Rien ne la prédestinait, a priori, à devenir militante de la cause des plus pauvres. Geneviève de Gaulle naît dans une famille aisée et cultivée, catholique et dreyfusarde. Son père Xavier de Gaulle, ingénieur des mines, est le frère aîné du général. Elle-même aînée de trois enfants, elle perd sa mère alors qu’elle n’a que quatre ans. Sa première grande douleur. Elle grandit au sein d’une famille aimante, étudie dans de bonnes institutions. Son père, soucieux de la prémunir contre les dérives du temps, lui fait lire, à 13 ans, Mein Kampf.

L’horreur concentrationnaire

Étudiante en histoire, Geneviève s’engage à 20 ans dans la Résistance où elle rejoint l’un des premiers réseaux, dit du « Musée de l’homme ». Elle transmet des messages, mène des actions de renseignements, puis rejoindra la clandestinité. Mais le 20 juillet 1943, elle tombe dans un piège. Arrêtée et emprisonnée, elle est déportée, le 3 février 1944, au camp de femmes de Ravensbrück. Elles sont un millier à partir dans le premier grand convoi de femmes pour l’Allemagne. Un voyage cauchemardesque de trois jours et trois nuits, prélude à l’horreur concentrationnaire. Une expérience qui va la marquer profondément.

En 1945, à 24 ans, après son retour du camp de Ravensbrück (DR)
En 1945, à 24 ans, après son retour du camp de Ravensbrück (DR)

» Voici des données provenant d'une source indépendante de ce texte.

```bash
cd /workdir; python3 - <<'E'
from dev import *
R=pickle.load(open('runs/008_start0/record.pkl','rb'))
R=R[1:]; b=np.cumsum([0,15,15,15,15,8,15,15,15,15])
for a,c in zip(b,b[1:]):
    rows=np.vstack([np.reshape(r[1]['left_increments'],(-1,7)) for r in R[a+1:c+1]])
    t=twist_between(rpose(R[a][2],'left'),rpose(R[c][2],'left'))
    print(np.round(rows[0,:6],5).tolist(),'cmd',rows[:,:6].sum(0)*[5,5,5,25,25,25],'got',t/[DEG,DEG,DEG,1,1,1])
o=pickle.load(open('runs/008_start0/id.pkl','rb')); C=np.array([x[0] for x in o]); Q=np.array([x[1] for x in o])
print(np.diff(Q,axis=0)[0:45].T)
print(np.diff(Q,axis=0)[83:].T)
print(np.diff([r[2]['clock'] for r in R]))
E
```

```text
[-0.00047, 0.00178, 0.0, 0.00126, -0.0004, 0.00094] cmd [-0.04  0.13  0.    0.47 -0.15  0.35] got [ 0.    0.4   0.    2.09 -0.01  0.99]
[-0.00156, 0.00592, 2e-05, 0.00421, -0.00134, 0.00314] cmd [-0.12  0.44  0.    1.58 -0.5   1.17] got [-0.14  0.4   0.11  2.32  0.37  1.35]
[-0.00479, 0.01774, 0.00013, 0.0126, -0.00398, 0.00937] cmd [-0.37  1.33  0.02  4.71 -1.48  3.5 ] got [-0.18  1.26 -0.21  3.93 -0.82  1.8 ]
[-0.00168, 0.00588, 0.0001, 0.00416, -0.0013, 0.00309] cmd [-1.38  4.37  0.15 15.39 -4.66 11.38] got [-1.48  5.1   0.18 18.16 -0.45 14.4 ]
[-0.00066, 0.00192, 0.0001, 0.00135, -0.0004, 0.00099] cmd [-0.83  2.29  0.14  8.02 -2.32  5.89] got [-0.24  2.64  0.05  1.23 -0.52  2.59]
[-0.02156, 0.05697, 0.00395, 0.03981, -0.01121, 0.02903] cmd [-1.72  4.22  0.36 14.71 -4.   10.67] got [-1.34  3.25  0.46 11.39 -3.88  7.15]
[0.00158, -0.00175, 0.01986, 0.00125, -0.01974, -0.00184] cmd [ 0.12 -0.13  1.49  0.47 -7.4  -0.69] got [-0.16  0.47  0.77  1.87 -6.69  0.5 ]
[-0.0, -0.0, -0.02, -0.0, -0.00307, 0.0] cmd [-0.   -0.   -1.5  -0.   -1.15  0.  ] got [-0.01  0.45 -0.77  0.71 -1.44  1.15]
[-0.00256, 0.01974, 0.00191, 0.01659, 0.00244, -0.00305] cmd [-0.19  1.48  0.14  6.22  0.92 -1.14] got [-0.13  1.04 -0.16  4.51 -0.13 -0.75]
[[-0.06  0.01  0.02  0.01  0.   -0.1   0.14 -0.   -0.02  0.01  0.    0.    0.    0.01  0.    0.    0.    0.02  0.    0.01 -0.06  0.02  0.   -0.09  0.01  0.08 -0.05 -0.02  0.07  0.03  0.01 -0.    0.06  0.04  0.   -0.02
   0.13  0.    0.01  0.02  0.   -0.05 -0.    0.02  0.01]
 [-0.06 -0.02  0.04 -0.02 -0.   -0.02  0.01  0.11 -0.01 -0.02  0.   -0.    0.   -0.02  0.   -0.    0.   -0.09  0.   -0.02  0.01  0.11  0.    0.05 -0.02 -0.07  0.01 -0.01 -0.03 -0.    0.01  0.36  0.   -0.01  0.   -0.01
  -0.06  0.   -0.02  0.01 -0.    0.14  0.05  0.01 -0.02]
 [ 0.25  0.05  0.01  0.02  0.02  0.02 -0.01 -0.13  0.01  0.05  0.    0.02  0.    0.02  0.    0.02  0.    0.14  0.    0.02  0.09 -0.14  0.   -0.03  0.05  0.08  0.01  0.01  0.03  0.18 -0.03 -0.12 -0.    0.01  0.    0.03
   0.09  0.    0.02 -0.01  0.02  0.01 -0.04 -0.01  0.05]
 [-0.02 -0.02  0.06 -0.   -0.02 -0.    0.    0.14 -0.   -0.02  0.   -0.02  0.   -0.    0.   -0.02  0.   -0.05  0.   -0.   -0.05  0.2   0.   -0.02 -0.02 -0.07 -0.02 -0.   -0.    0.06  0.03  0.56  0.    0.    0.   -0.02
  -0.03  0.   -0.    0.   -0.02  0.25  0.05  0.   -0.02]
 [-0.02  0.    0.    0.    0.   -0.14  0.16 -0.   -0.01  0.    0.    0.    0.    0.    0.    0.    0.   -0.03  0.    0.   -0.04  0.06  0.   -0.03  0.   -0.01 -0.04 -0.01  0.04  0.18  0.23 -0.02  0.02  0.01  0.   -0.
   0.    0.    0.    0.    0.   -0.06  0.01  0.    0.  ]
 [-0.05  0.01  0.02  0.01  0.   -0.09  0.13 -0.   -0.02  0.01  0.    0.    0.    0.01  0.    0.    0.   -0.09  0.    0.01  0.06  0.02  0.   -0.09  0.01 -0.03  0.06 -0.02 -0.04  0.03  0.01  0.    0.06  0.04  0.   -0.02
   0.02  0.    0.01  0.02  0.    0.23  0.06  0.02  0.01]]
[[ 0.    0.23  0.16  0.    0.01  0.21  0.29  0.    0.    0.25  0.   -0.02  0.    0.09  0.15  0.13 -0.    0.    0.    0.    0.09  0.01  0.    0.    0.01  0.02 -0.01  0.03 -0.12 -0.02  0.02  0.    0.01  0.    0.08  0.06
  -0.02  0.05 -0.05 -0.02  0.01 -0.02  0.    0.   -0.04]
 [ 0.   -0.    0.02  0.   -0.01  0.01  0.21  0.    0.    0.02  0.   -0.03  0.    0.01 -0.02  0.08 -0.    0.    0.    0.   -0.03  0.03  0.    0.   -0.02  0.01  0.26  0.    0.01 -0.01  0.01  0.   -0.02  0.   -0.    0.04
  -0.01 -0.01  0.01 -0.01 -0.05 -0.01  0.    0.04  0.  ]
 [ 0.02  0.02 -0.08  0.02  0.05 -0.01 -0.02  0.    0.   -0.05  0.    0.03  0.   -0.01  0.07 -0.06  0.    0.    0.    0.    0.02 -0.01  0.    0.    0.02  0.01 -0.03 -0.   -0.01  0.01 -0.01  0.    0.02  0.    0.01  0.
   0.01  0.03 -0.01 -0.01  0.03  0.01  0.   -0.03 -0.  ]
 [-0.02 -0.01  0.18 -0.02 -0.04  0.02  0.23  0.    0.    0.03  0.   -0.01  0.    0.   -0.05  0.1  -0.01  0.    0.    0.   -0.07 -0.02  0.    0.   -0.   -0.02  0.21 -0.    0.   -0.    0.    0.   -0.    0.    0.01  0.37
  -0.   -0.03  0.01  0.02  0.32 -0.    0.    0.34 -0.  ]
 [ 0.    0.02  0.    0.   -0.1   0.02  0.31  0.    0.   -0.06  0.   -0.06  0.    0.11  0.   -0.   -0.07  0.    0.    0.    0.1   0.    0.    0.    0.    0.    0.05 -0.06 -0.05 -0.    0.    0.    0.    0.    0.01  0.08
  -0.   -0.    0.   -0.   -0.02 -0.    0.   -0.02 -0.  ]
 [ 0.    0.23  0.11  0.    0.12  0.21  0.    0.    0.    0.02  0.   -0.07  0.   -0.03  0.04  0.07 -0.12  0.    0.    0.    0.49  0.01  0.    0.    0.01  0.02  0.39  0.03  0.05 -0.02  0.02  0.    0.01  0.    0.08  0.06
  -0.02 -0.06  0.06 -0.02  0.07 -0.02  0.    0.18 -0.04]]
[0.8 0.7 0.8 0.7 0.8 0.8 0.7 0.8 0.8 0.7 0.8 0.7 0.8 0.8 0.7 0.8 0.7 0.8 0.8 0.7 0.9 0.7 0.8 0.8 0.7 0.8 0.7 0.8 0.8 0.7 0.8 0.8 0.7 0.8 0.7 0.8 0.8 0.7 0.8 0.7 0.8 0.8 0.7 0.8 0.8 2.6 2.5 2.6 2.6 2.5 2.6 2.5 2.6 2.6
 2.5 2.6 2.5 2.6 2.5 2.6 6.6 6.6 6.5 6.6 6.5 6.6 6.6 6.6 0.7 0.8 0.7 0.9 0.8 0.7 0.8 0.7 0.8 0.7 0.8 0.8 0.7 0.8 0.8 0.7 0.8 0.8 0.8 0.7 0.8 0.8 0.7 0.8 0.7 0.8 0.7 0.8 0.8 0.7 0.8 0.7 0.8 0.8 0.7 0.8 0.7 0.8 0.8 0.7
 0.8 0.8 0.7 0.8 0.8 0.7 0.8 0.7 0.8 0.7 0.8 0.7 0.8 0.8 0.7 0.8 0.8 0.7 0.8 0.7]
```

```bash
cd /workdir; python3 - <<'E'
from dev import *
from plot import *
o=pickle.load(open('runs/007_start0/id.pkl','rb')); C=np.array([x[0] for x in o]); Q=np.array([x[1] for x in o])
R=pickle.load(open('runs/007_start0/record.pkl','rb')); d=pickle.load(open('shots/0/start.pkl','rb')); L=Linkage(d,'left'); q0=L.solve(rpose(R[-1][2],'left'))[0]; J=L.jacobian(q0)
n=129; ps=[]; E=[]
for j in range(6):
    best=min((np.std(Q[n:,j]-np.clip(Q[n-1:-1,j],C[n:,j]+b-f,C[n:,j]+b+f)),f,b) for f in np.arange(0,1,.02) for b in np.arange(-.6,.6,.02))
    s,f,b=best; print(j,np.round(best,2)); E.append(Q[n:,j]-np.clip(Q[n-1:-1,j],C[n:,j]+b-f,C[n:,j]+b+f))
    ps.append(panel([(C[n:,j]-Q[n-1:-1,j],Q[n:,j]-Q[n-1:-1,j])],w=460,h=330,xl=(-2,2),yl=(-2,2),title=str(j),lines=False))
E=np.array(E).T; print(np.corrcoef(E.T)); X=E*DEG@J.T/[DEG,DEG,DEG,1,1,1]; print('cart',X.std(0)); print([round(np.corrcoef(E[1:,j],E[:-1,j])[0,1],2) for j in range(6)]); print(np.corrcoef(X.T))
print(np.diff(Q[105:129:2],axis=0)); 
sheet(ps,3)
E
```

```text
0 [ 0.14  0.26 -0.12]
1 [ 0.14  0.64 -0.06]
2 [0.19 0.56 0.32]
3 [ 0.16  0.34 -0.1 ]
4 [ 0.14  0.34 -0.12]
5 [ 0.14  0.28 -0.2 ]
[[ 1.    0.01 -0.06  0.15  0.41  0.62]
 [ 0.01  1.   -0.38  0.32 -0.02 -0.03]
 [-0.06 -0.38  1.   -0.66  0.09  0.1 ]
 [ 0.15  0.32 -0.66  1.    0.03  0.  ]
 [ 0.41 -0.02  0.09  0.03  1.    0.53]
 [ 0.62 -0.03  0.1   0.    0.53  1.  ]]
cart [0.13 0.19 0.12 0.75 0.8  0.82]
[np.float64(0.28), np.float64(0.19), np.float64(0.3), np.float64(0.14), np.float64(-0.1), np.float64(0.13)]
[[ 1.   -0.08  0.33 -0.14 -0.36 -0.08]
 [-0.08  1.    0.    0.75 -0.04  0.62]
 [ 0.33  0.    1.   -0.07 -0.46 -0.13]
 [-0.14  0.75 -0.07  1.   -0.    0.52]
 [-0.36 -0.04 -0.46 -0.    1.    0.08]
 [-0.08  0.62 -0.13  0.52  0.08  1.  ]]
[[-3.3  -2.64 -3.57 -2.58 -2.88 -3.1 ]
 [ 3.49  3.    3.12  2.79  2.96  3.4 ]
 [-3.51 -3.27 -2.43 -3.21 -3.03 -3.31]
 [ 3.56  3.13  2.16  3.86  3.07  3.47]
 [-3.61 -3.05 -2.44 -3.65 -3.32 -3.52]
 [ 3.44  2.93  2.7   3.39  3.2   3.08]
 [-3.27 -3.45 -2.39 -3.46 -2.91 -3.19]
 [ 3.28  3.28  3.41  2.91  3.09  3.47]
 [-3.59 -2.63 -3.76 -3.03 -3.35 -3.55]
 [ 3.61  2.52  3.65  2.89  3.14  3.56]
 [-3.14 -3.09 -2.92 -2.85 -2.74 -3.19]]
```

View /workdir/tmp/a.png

Très vite après la Libération, elle décide de témoigner. Elle crée l’Association des Anciennes Déportées et Internées de la Résistance (l’ADIR) avec Marie-Claude Vaillant-Couturier, dont les membres s’entraident et entament un vaste travail de documentation. «Nous les survivants, sommes revenus en nous disant que nous devions essayer de transmettre. L’expérience humaine comporte une part intransmissible. Mais nous pouvons dire suffisamment de choses pour mettre en garde et pour parler de cette fraternité qui éclate quand nous sommes ensemble. Cela frappe toujours les gens de voir à quel point on peut s’aimer entre nous, aimer se retrouver, même des camarades qu’on voit peu ».

Il faudra toutefois 50 ans avant qu’elle relate son expérience personnelle. Pudeur, réserve à l’égard de ses proches qu’elle voulait préserver. Dans La Traversée de la nuit, elle évoque ainsi ses jours passés enfermée dans le bunker du camp, décrivant des conditions inhumaines mais aussi les gestes de solidarité et d’affection de ses compagnes.

« Un bon retour »

Alors que d’autres ont eu tant de mal à surmonter l’épreuve, Geneviève de Gaulle assure avoir eu «un bon retour». Elle retrouve sa famille et les premiers temps, elle habite chez «Oncle Charles» avec qui elle parle longuement, le soir, de Ravensbrück. – «je lui ai dit beaucoup de chose que je ne disais pas à mon père». Un jour, il compare à ce qu’il a vécu fantassin durant la Première guerre mondiale, à côté de morts qui pourrissaient dans les tranchées. Il confie que cela lui a «laminé l’âme», une expression qui la frappe.

Puis elle rencontre Bernard Anthonioz, un résistant, éditeur d’art, ami d’artistes comme le peintre Georges Braque. Ils se marient en 1946. André Malraux, un proche de son mari, est nommé ministre de la Culture. Il demande au couple de le rejoindre. Bernard Anthonioz devient chargé de mission. Geneviève s’occupe de la Recherche scientifique. Bientôt le couple emménage dans une maison qui fait partie de la manufacture des Gobelins. Une magnifique tapisserie de Matisse trône sur le mur du salon.

 

Le bidonville de Noisy-le-Grand, en Seine-Saint-Denis, en 1966 (ATD Quart Monde)
Le bidonville de Noisy-le-Grand, en Seine-Saint-Denis, en 1966 (ATD Quart Monde)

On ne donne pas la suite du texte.